Les dépenses dépendent par conséquent exclusivement du taux de recours au CPF, à la seule discrétion des personnes, compte tenu par ailleurs des critères d’acquisition des droits. Si leur acquisition est modélisable sur la base de ces critères, en revanche, seules des hypothèses peuvent être élaborées à ce stade sur le taux de recours qui dépend de comportements dont il n’existe aucun historique. Il paraît cependant raisonnable de considérer qu’à court terme, l’introduction d’outils nouveaux permettant aux salariés de connaître et d’exercer plus facilement leur droit est de nature à susciter une inflexion à la hausse des dépenses.

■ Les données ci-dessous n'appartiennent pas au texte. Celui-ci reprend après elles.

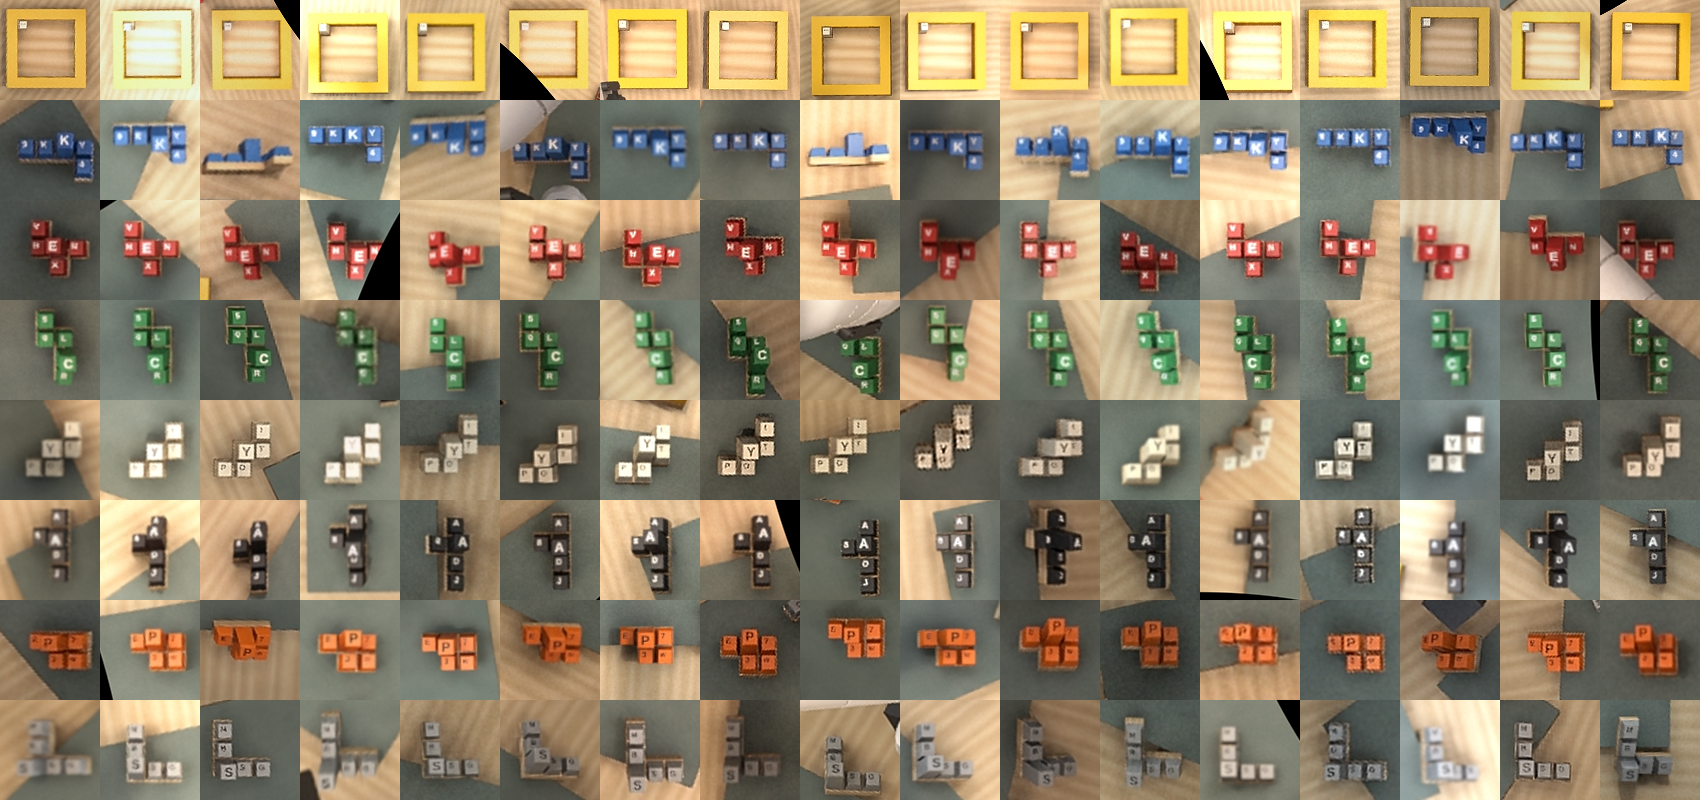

Pistes de recommandations émises par la Mission
La conception même du CPF empêche en pratique tout mécanisme de régulation qui ne remette pas en cause son principe même. C’est pourquoi sur ce point la mission dépasserait le cadre qui lui a été assigné en formulant des recommandations. La mission a néanmoins tenu à recenser les pistes qui pourraient être explorées si une remise en cause du CPF dans sa forme actuelle était envisagée.
Selon l’ampleur souhaitée du mécanisme incitatif et ses délais de répercussion sur le taux de recours, différents mécanismes peuvent être imaginés :
- Instaurer un mécanisme de ticket modérateur pour plafonner la quote-part de la formation pouvant être financée via le CPF appliqué à certaines formations (permis de conduire) ; ce mécanisme présente l’avantage de la lisibilité, de la simplicité de mise en œuvre et sans doute l’effet le plus direct sur la dépense. Il est, en revanche, susceptible de brouiller le message politique sur les moyens alloués à chacun pour maîtriser son projet de formation. La différence pourrait être prise en charge par l’abondement des entreprises.
- Plafonner le montant pris en charge, considérant que le différentiel représenterait soit un reste à charge pour les particuliers soit relèverait de l’abondement des entreprises.
- La seule réforme paramétrique possible (mais à forte visibilité médiatique) serait d’abaisser le montant du crédit chargé annuellement par exemple de 500 € à 400 €.
Conséquences financières : L’impact budgétaire effectif d’une telle mesure serait cependant incertain et en tout état de cause très différé dans le temps. Pour ces raisons, son impact à l’horizon 2023 est assez douteux et non mesurable. Pour les catégories de personnes bénéficiant d’un abondement mensuel de 800 €, le montant du crédit chargé annuellement serait maintenu.
Sur le plan des conséquences financières autrement dit, sur le plan budgétaire, il présente l’inconvénient d’abaisser le niveau de reconstitution des comptes déjà mobilisés mais n’aurait pas d’effet sur le stock de salariés n’ayant encore pas mobilisés leur CPF au 31 décembre 2020. Son effet sur le court terme est donc très incertain. La mission constate cependant que dans le cadre du recours au CPF rénové, le coût moyen d’une formation prise en charge s’est réduit de 1 244 € fin novembre 2019 à 1 174 € fin février 2020, soit une baisse d’environ 6 % depuis la mise en place de « Mon compte formation » en novembre 2019. Le montant moyen de recours au CPF, et la proportion de saturation des CPF, pourraient être amenés à croître avec la possibilité d’abondement des employeurs sera possible à compter du second semestre 2020.
Si l’objectif politique du million de formations financées devait être atteint à un coût moyen de 1 000 € la formation, l’autorégulation du dispositif n’est pas à exclure.
Propositions du rapport sur le CPF et ses conséquences financières
- Proposition n° 14 : Dans la philosophie du CPF, il n’existe pas de mesures en phase avec l’esprit de la réforme. Néanmoins, si une inflexion significative de la réforme était assumée, les leviers suivants pourraient être actionnés :
- Proposition n° 14a : Instaurer un ticket modérateur sur l’utilisation du CPF ;
- Proposition n° 14b : Plafonner le montant pris en charge ;
- Proposition n° 14c : Abaisser le montant du crédit chargé annuellement.